マイコンの選び方:Q&Aで学ぶマイコン講座(13)(1/4 ページ)
マイコンユーザーのさまざまな疑問に対し、マイコンメーカーのエンジニアがお答えしていく本連載。今回は、初級者の方からよく質問される「マイコンの選び方」についてです。
素朴な疑問から技術トラブルなどマイコンユーザーのあらゆる悩みに対し、マイコンメーカーのエンジニアが回答していく連載「Q&Aで学ぶマイコン講座」。
今回は、初級者から多く寄せられる質問です。
マイコンを使おうと考えていますが、何を基準に、どんなマイコンを選べばいいのでしょうか?カタログやマニュアルではどの項目をチェックすれば良いでしょうか?
マイコンを選ぶ場合には仕様(スペック)をチェックしなければなりません。図1にSTマイクロエレクトロニクスのSTM32F103のデータシートの表紙に記載されている仕様を示します。
【1】CPUの処理能力
演算速度が何MHzか?、演算桁数が何ビットか?など
【2】メモリの大きさと種類
ROMのサイズと種類(Mask、Flash、EEPROM、EPROMなど)、RAMのサイズなど
【3】電気的特性
動作電圧と消費電流
【4】内蔵されている周辺機能
タイマ(汎用、時計用、PWM出力など)、通信機能(USART、SPI、I2C、USBなど)、特殊機能(LAN、暗号化機構、LCD制御・駆動、カメラ用インタフェースなど)、アナログ回路(A-Dコンバータ、D-Aコンバータなど)など
【5】形態
パッケージのタイプ(QFP、BGA、QFNなど)、ピン数(20ピン、32ピン、64ピン、100ピンなど)
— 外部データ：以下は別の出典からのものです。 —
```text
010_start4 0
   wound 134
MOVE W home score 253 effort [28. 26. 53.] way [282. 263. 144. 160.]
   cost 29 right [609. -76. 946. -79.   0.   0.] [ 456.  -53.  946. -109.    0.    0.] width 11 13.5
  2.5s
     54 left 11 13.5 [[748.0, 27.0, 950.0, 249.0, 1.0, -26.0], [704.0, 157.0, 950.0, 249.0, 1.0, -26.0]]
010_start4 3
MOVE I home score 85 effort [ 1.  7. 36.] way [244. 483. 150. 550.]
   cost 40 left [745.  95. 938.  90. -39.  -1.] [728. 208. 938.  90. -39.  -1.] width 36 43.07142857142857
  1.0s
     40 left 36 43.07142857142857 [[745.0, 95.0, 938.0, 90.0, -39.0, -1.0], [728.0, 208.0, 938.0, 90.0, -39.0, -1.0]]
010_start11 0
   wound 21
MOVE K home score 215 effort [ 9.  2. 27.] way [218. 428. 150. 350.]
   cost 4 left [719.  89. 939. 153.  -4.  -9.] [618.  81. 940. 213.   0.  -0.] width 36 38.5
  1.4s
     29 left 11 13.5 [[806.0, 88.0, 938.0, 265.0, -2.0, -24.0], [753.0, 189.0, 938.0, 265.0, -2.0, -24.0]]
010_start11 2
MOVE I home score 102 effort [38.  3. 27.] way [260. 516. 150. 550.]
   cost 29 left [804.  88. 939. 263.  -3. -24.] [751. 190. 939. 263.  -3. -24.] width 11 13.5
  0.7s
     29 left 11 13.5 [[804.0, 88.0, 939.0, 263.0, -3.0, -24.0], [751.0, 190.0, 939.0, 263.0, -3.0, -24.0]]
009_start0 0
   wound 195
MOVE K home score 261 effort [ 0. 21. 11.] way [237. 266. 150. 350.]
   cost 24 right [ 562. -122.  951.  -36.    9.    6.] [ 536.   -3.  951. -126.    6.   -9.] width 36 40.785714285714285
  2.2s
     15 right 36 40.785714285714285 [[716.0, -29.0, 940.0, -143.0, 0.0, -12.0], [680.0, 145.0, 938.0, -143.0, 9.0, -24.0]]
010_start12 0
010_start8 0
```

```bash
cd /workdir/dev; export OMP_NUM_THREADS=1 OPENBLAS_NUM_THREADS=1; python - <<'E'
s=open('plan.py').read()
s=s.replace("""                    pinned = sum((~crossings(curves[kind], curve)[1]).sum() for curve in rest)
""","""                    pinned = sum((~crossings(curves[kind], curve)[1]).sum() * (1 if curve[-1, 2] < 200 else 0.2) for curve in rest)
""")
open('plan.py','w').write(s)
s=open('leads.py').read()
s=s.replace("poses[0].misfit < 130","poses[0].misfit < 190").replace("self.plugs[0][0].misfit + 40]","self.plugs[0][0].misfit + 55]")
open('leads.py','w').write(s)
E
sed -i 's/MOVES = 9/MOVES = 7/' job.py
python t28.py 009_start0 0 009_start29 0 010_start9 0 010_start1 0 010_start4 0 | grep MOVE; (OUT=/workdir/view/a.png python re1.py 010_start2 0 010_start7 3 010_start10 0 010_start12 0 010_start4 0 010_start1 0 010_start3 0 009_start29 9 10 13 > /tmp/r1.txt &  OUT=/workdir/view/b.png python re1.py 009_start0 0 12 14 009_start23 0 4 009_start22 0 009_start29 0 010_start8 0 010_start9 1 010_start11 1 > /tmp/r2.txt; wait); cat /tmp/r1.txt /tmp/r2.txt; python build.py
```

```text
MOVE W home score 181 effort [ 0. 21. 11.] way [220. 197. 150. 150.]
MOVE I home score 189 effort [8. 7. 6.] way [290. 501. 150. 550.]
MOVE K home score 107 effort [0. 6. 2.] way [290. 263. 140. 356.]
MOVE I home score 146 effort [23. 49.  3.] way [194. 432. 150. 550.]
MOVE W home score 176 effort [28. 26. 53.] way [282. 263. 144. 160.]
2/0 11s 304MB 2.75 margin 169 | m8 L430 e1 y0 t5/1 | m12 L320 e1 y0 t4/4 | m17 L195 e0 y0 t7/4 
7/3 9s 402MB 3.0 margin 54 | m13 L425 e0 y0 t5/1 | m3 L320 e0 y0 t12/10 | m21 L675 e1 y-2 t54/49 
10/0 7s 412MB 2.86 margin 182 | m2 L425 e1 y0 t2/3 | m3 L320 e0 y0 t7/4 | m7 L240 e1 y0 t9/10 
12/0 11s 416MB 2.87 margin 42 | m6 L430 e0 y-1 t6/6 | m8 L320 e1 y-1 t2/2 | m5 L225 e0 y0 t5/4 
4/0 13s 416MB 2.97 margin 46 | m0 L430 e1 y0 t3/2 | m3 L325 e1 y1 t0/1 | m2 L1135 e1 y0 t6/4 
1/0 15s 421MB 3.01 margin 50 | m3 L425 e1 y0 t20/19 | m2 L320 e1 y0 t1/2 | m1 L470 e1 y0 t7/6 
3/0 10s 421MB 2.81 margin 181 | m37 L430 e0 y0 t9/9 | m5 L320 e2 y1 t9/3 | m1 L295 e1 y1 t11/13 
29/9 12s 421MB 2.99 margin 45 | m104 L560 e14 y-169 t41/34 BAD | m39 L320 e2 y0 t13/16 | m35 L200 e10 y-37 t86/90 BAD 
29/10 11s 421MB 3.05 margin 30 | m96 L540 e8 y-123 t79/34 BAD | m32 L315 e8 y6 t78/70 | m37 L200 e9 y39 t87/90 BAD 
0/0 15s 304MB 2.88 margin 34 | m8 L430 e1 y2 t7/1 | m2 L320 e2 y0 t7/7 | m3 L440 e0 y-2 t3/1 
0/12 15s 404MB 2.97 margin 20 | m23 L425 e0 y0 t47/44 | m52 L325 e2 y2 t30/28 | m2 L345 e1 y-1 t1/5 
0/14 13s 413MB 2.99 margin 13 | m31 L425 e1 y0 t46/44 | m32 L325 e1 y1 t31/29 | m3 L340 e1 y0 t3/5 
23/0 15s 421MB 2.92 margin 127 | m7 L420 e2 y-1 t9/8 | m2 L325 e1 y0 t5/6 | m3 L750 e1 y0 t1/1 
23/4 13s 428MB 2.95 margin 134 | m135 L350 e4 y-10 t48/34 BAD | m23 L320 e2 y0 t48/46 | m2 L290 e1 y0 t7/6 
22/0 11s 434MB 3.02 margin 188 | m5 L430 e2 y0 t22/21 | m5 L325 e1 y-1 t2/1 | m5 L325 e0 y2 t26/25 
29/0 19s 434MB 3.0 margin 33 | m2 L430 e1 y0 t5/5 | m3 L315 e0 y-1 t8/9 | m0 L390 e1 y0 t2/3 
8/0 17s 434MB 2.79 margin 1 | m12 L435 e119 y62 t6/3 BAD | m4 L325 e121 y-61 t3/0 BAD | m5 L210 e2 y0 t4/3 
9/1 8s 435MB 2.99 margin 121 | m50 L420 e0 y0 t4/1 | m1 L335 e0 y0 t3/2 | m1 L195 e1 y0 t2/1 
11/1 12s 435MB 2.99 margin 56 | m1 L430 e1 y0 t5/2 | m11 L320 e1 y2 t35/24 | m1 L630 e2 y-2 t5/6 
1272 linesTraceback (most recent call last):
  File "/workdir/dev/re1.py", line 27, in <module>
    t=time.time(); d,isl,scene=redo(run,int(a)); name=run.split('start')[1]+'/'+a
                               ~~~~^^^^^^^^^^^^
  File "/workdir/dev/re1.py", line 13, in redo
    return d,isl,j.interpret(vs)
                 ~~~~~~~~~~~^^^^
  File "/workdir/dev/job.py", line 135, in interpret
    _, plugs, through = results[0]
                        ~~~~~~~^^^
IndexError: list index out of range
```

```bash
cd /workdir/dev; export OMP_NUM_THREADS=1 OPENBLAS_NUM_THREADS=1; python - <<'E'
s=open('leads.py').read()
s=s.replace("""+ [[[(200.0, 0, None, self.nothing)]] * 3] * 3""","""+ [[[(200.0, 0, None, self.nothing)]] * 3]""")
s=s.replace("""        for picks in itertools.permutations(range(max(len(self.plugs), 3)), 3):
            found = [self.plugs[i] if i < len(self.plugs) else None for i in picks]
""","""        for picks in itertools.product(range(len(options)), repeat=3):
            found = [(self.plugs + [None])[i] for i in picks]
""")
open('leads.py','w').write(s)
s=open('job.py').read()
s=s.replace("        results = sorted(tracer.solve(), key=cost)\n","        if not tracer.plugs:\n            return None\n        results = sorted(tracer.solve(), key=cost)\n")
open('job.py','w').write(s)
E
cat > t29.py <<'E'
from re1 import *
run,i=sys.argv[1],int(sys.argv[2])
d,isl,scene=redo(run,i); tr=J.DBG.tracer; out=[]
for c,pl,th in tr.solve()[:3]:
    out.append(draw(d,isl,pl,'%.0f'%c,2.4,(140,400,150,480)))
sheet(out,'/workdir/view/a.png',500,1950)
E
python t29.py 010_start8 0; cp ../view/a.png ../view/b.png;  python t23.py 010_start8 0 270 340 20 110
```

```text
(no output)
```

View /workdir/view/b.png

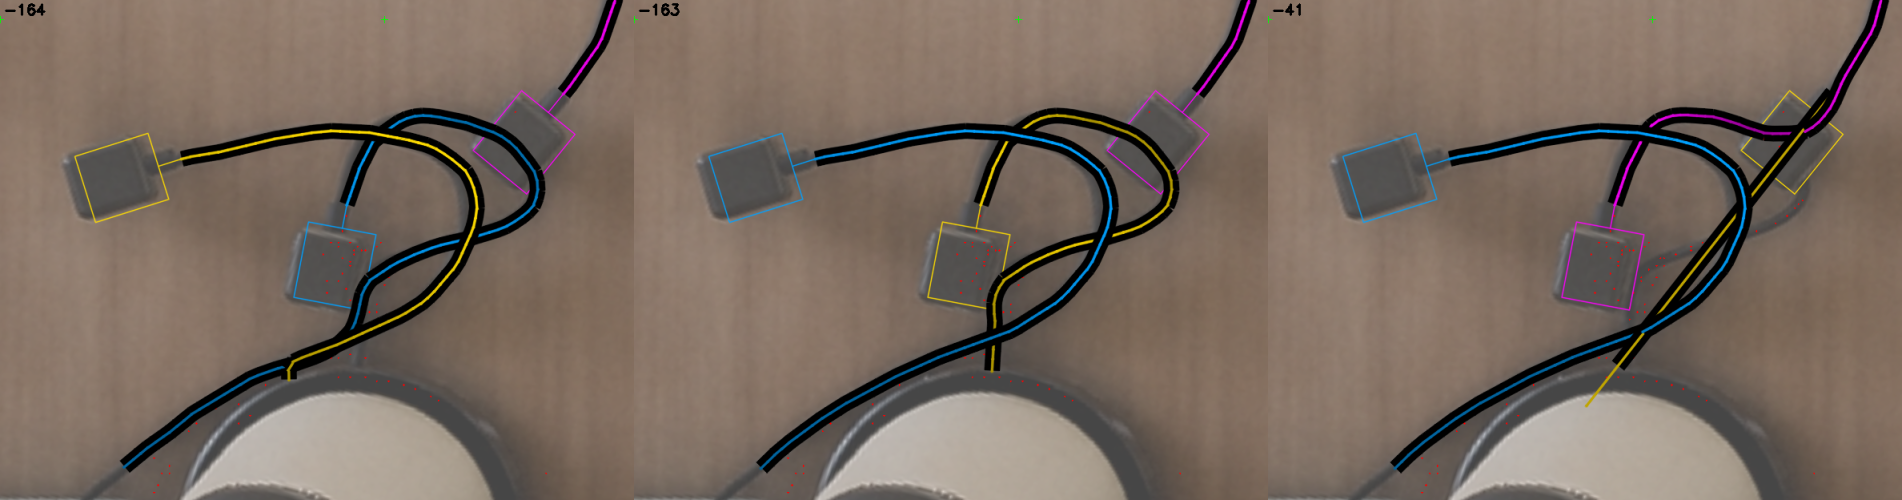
最も大切なのは【1】で、どのくらいの演算能力が必要なのかを明確にすることです。【1】が決まるとマイコンの製品シリーズが絞られ、そのシリーズの中で【2】〜【6】を選択することになります。【2】はプログラムとデータ量、【3】は電源に依存します。【4】は製品の用途、【5】は製品の形態によって決まります。【6】は開発しようとしている製品のコストから総合的に判断されます。マイコンの価格は【1】〜【5】の内容で大きく変わりますので、最適な仕様で最適な価格を見極める必要があります。